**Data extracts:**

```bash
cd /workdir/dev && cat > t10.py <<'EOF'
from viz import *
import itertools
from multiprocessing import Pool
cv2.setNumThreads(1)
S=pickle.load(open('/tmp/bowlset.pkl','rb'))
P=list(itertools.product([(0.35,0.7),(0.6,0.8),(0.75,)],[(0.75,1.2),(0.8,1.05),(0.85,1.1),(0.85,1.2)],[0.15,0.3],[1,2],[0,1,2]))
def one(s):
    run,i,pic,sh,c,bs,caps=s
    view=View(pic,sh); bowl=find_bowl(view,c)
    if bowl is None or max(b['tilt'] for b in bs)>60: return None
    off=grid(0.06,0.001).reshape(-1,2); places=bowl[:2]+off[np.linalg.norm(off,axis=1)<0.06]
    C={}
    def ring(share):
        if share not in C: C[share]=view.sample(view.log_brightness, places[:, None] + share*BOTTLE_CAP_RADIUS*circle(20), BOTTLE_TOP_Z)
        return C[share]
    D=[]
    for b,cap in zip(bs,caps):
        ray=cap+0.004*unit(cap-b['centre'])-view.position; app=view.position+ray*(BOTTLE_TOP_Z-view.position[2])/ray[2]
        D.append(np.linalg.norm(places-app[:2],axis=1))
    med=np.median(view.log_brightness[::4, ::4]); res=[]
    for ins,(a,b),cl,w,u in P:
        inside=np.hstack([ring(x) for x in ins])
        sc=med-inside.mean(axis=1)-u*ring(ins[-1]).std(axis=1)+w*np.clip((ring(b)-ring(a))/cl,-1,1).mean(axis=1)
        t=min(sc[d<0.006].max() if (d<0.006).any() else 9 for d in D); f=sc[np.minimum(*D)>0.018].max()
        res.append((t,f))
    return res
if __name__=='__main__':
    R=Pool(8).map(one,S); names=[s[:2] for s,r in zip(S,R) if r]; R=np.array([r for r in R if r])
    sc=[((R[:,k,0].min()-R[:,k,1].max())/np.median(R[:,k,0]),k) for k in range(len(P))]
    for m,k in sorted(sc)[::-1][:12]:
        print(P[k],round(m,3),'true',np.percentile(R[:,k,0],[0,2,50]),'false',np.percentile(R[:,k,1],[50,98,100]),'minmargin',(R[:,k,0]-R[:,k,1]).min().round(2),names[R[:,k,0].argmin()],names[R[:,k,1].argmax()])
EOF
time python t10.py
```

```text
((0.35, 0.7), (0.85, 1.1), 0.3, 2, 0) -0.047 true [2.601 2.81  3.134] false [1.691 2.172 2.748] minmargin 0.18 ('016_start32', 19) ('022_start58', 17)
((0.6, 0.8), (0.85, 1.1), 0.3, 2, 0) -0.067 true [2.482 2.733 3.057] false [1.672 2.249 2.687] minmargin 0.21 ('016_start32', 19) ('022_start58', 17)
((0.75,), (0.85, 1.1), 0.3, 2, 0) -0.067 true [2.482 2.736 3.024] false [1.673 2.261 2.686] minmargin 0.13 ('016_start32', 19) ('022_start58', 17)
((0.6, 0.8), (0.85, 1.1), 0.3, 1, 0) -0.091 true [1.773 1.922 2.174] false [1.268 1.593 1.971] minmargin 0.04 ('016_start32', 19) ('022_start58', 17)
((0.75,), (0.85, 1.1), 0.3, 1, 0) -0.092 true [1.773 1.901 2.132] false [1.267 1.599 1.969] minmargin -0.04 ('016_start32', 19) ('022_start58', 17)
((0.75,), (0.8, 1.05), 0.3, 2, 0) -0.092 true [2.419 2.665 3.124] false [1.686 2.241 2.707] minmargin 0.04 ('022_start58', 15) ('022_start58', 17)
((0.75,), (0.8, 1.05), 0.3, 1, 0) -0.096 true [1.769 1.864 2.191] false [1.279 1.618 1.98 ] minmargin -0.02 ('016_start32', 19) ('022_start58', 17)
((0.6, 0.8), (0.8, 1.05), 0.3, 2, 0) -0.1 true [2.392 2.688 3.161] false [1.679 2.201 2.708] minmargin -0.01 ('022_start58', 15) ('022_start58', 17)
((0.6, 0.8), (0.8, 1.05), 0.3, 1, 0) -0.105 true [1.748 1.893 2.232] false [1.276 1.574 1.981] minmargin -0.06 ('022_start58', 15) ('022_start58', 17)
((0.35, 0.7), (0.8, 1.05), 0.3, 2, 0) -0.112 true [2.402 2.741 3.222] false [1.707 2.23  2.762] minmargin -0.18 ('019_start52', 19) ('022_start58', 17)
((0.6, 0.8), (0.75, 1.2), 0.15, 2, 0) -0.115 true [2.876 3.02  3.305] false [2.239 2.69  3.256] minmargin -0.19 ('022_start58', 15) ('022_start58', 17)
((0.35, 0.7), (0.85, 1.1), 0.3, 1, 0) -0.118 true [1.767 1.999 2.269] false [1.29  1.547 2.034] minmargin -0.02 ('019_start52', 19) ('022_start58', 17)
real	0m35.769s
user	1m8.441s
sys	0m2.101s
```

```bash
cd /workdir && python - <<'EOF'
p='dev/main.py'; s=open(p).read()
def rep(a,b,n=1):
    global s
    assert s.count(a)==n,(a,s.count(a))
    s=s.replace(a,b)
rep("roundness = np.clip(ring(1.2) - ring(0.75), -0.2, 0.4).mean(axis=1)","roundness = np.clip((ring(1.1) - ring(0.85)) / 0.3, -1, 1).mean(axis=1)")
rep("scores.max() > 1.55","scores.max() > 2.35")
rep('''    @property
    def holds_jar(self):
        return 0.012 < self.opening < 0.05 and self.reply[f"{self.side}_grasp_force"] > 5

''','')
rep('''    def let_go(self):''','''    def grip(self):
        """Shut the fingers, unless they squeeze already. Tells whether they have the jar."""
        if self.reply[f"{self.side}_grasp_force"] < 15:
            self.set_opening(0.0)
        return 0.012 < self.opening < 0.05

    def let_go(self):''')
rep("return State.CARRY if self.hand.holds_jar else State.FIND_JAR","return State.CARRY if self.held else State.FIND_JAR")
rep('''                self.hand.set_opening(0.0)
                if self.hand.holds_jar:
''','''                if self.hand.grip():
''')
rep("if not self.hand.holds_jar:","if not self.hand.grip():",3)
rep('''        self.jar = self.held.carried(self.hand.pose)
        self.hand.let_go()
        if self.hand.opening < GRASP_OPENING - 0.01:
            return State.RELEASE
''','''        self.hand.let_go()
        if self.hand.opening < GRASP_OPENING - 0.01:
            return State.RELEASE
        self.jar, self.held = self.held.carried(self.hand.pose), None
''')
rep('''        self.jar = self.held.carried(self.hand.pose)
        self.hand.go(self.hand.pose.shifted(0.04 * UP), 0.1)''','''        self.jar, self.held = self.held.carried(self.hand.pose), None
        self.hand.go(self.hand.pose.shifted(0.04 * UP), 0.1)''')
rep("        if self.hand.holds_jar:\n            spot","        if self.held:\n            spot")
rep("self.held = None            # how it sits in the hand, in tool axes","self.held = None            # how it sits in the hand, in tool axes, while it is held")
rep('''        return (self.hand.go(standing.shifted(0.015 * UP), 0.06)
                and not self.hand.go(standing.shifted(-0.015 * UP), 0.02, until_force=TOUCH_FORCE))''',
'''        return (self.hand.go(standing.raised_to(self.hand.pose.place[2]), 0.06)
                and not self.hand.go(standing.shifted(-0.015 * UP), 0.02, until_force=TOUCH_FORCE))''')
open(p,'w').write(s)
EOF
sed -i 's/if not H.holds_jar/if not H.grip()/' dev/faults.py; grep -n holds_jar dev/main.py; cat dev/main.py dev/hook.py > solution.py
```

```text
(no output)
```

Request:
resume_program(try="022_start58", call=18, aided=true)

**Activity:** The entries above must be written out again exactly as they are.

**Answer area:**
```bash
cd /workdir/dev && cat > t10.py <<'EOF'
from viz import *
import itertools
from multiprocessing import Pool
cv2.setNumThreads(1)
S=pickle.load(open('/tmp/bowlset.pkl','rb'))
P=list(itertools.product([(0.35,0.7),(0.6,0.8),(0.75,)],[(0.75,1.2),(0.8,1.05),(0.85,1.1),(0.85,1.2)],[0.15,0.3],[1,2],[0,1,2]))
def one(s):
    run,i,pic,sh,c,bs,caps=s
    view=View(pic,sh); bowl=find_bowl(view,c)
    if bowl is None or max(b['tilt'] for b in bs)>60: return None
    off=grid(0.06,0.001).reshape(-1,2); places=bowl[:2]+off[np.linalg.norm(off,axis=1)<0.06]
    C={}
    def ring(share):
        if share not in C: C[share]=view.sample(view.log_brightness, places[:, None] + share*BOTTLE_CAP_RADIUS*circle(20), BOTTLE_TOP_Z)
        return C[share]
    D=[]
    for b,cap in zip(bs,caps):
        ray=cap+0.004*unit(cap-b['centre'])-view.position; app=view.position+ray*(BOTTLE_TOP_Z-view.position[2])/ray[2]
        D.append(np.linalg.norm(places-app[:2],axis=1))
    med=np.median(view.log_brightness[::4, ::4]); res=[]
    for ins,(a,b),cl,w,u in P:
        inside=np.hstack([ring(x) for x in ins])
        sc=med-inside.mean(axis=1)-u*ring(ins[-1]).std(axis=1)+w*np.clip((ring(b)-ring(a))/cl,-1,1).mean(axis=1)
        t=min(sc[d<0.006].max() if (d<0.006).any() else 9 for d in D); f=sc[np.minimum(*D)>0.018].max()
        res.append((t,f))
    return res
if __name__=='__main__':
    R=Pool(8).map(one,S); names=[s[:2] for s,r in zip(S,R) if r]; R=np.array([r for r in R if r])
    sc=[((R[:,k,0].min()-R[:,k,1].max())/np.median(R[:,k,0]),k) for k in range(len(P))]
    for m,k in sorted(sc)[::-1][:12]:
        print(P[k],round(m,3),'true',np.percentile(R[:,k,0],[0,2,50]),'false',np.percentile(R[:,k,1],[50,98,100]),'minmargin',(R[:,k,0]-R[:,k,1]).min().round(2),names[R[:,k,0].argmin()],names[R[:,k,1].argmax()])
EOF
time python t10.py
```

```text
((0.35, 0.7), (0.85, 1.1), 0.3, 2, 0) -0.047 true [2.601 2.81  3.134] false [1.691 2.172 2.748] minmargin 0.18 ('016_start32', 19) ('022_start58', 17)
((0.6, 0.8), (0.85, 1.1), 0.3, 2, 0) -0.067 true [2.482 2.733 3.057] false [1.672 2.249 2.687] minmargin 0.21 ('016_start32', 19) ('022_start58', 17)
((0.75,), (0.85, 1.1), 0.3, 2, 0) -0.067 true [2.482 2.736 3.024] false [1.673 2.261 2.686] minmargin 0.13 ('016_start32', 19) ('022_start58', 17)
((0.6, 0.8), (0.85, 1.1), 0.3, 1, 0) -0.091 true [1.773 1.922 2.174] false [1.268 1.593 1.971] minmargin 0.04 ('016_start32', 19) ('022_start58', 17)
((0.75,), (0.85, 1.1), 0.3, 1, 0) -0.092 true [1.773 1.901 2.132] false [1.267 1.599 1.969] minmargin -0.04 ('016_start32', 19) ('022_start58', 17)
((0.75,), (0.8, 1.05), 0.3, 2, 0) -0.092 true [2.419 2.665 3.124] false [1.686 2.241 2.707] minmargin 0.04 ('022_start58', 15) ('022_start58', 17)
((0.75,), (0.8, 1.05), 0.3, 1, 0) -0.096 true [1.769 1.864 2.191] false [1.279 1.618 1.98 ] minmargin -0.02 ('016_start32', 19) ('022_start58', 17)
((0.6, 0.8), (0.8, 1.05), 0.3, 2, 0) -0.1 true [2.392 2.688 3.161] false [1.679 2.201 2.708] minmargin -0.01 ('022_start58', 15) ('022_start58', 17)
((0.6, 0.8), (0.8, 1.05), 0.3, 1, 0) -0.105 true [1.748 1.893 2.232] false [1.276 1.574 1.981] minmargin -0.06 ('022_start58', 15) ('022_start58', 17)
((0.35, 0.7), (0.8, 1.05), 0.3, 2, 0) -0.112 true [2.402 2.741 3.222] false [1.707 2.23  2.762] minmargin -0.18 ('019_start52', 19) ('022_start58', 17)
((0.6, 0.8), (0.75, 1.2), 0.15, 2, 0) -0.115 true [2.876 3.02  3.305] false [2.239 2.69  3.256] minmargin -0.19 ('022_start58', 15) ('022_start58', 17)
((0.35, 0.7), (0.85, 1.1), 0.3, 1, 0) -0.118 true [1.767 1.999 2.269] false [1.29  1.547 2.034] minmargin -0.02 ('019_start52', 19) ('022_start58', 17)
real	0m35.769s
user	1m8.441s
sys	0m2.101s
```

```bash
cd /workdir && python - <<'EOF'
p='dev/main.py'; s=open(p).read()
def rep(a,b,n=1):
    global s
    assert s.count(a)==n,(a,s.count(a))
    s=s.replace(a,b)
rep("roundness = np.clip(ring(1.2) - ring(0.75), -0.2, 0.4).mean(axis=1)","roundness = np.clip((ring(1.1) - ring(0.85)) / 0.3, -1, 1).mean(axis=1)")
rep("scores.max() > 1.55","scores.max() > 2.35")
rep('''    @property
    def holds_jar(self):
        return 0.012 < self.opening < 0.05 and self.reply[f"{self.side}_grasp_force"] > 5

''','')
rep('''    def let_go(self):''','''    def grip(self):
        """Shut the fingers, unless they squeeze already. Tells whether they have the jar."""
        if self.reply[f"{self.side}_grasp_force"] < 15:
            self.set_opening(0.0)
        return 0.012 < self.opening < 0.05

    def let_go(self):''')
rep("return State.CARRY if self.hand.holds_jar else State.FIND_JAR","return State.CARRY if self.held else State.FIND_JAR")
rep('''                self.hand.set_opening(0.0)
                if self.hand.holds_jar:
''','''                if self.hand.grip():
''')
rep("if not self.hand.holds_jar:","if not self.hand.grip():",3)
rep('''        self.jar = self.held.carried(self.hand.pose)
        self.hand.let_go()
        if self.hand.opening < GRASP_OPENING - 0.01:
            return State.RELEASE
''','''        self.hand.let_go()
        if self.hand.opening < GRASP_OPENING - 0.01:
            return State.RELEASE
        self.jar, self.held = self.held.carried(self.hand.pose), None
''')
rep('''        self.jar = self.held.carried(self.hand.pose)
        self.hand.go(self.hand.pose.shifted(0.04 * UP), 0.1)''','''        self.jar, self.held = self.held.carried(self.hand.pose), None
        self.hand.go(self.hand.pose.shifted(0.04 * UP), 0.1)''')
rep("        if self.hand.holds_jar:\n            spot","        if self.held:\n            spot")
rep("self.held = None            # how it sits in the hand, in tool axes","self.held = None            # how it sits in the hand, in tool axes, while it is held")
rep('''        return (self.hand.go(standing.shifted(0.015 * UP), 0.06)
                and not self.hand.go(standing.shifted(-0.015 * UP), 0.02, until_force=TOUCH_FORCE))''',
'''        return (self.hand.go(standing.raised_to(self.hand.pose.place[2]), 0.06)
                and not self.hand.go(standing.shifted(-0.015 * UP), 0.02, until_force=TOUCH_FORCE))''')
open(p,'w').write(s)
EOF
sed -i 's/if not H.holds_jar/if not H.grip()/' dev/faults.py; grep -n holds_jar dev/main.py; cat dev/main.py dev/hook.py > solution.py
```

```text
(no output)
```

Request:
resume_program(try="022_start58", call=18, aided=true)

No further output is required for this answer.